30190
Effects rTMS-Based Neuromodulation Dosage on Event-Related Potentials and Evoked and Induced Gamma Oscillations in Children with Autism Spectrum Disorder

Poster Presentation
Friday, May 3, 2019: 5:30 PM-7:00 PM
Room: 710 (Palais des congres de Montreal)
M. Casanova1, E. M. Sokhadze2, E. V. Lamina3, E. L. Casanova4 and D. P. Kelly5, (1)University of South Carolina School of Medicine, Greenville, SC, (2)University of Louisville, Louisville, KY, (3)Biomedical Sciences, UNIVERSITY OF SOUTH CAROLINA SCHOOL OF MEDICINE GREENVILLE, Greenville, SC, (4)University of South Carolina, School of Medicine, Greenville, SC, (5)University of South Carolina School of Medicine Greenville, Greenville, SC
Background: Autism is defined as a spectrum of behavioral disorders that have in-common impairments in social interaction and communication skills, language deficits, and a restricted repertoire of interests and stereotyped activities. There are several theoretical models of the neuropathology of autism spectrum disorders (ASD), and one of them suggests the presence of an excessive cortical excitation/inhibition (E/I) ratio that affects functional connectivity. This model explains atypical event-related potential (ERP) and evoked and induced gamma oscillations observed in ASD during task performance. Repetitive transcranial magnetic stimulation (rTMS), especially using low frequency inhibitory stimulation, can be considered as a method of modulating the E/I bias.
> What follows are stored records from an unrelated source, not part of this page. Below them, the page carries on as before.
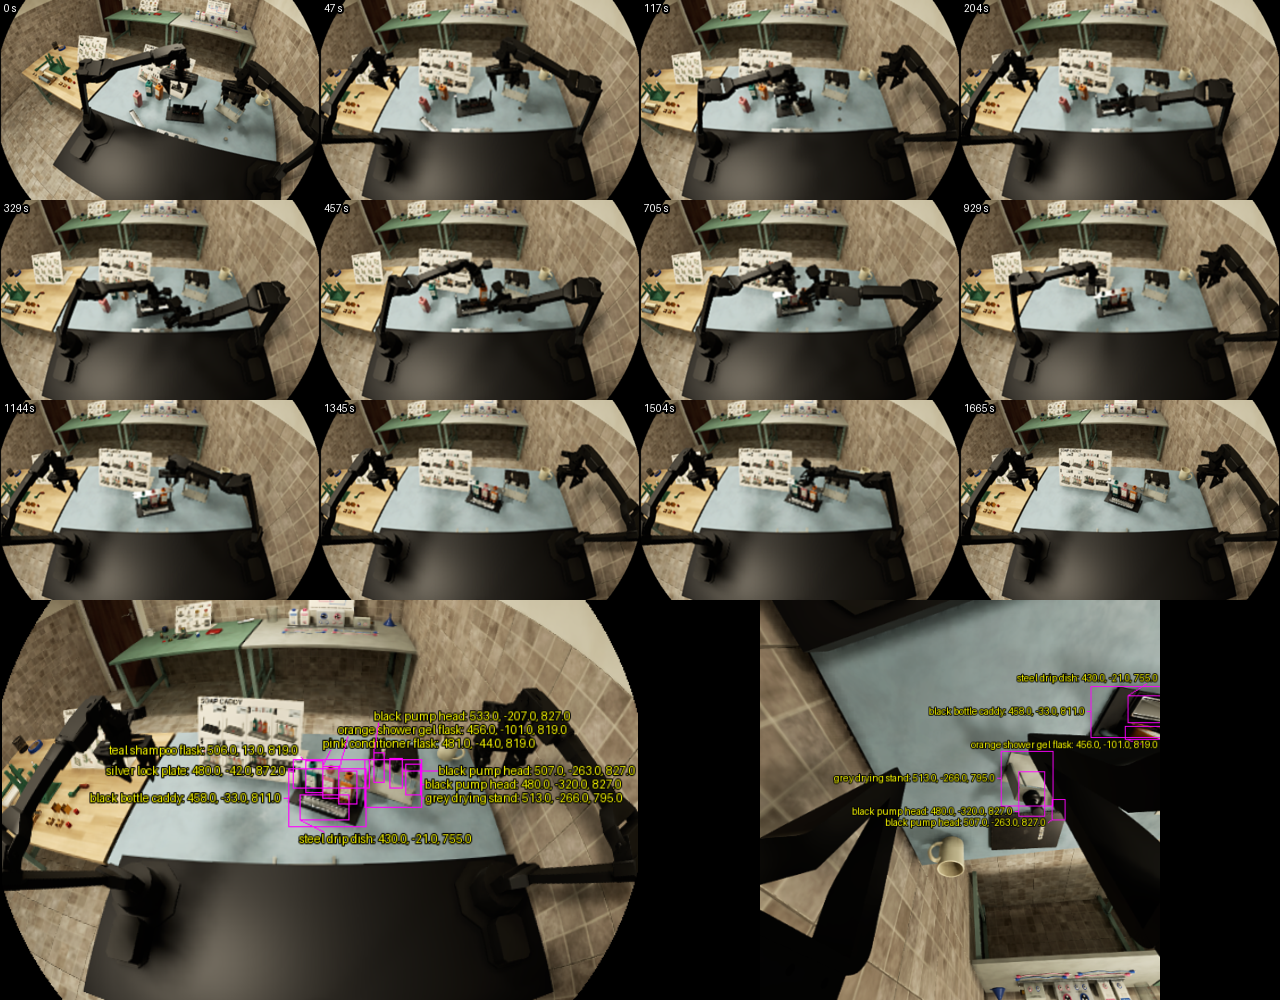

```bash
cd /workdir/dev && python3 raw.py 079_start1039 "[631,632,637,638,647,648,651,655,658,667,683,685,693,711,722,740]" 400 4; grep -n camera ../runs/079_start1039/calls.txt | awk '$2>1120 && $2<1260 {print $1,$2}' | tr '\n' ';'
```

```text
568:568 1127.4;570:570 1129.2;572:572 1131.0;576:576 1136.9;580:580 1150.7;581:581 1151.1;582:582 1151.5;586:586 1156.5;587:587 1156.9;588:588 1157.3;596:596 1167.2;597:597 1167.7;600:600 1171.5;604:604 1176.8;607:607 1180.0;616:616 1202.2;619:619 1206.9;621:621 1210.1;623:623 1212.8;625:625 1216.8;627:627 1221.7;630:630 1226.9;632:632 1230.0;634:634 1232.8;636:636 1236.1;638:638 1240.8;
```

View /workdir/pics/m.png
Objectives: In our prior exploratory studies we used different schedules of rTMS to investigate outcomes of rTMS in ASD. In this study, 124 high functioning ASD children (IQ>80, <18 years of age) were recruited and assigned to either a waitlist group or one of three different number of weekly rTMS sessions (i.e., 6, 12, 18) to investigate effects of dosage on functional and behavioral outcomes. The project was aimed at selection of more effective length of rTMS course.

Methods: TMS consisted of trains of 1.0 Hz pulses applied over dorsolateral prefrontal cortex. The experimental task was a three-stimulus visual oddball with illusory Kanizsa figures. Behavioral response variables included reaction time and error rate along with EEG indices such as ERP and evoked and induced gamma oscillations. One hundred and twelve patients completed the assigned number of rTMS sessions.

Results: We found significant positive changes from baseline to post-TMS treatment period in motor responses accuracy (lower percentage of committed errors, restored normative post-error slowing), in ERP indices and in evoked and induced gamma responses. Parental reports showed significant reductions in aberrant behavior scores as well as decreased scores of repetitive and stereotypic behaviors. The gains of outcomes increased with the total number of treatment sessions. Behavioral questionnaires (ABC,RBS-R, SRS-2) showed significant improvements in ratings of autism symptoms both post 12- and 18-session rTMS course.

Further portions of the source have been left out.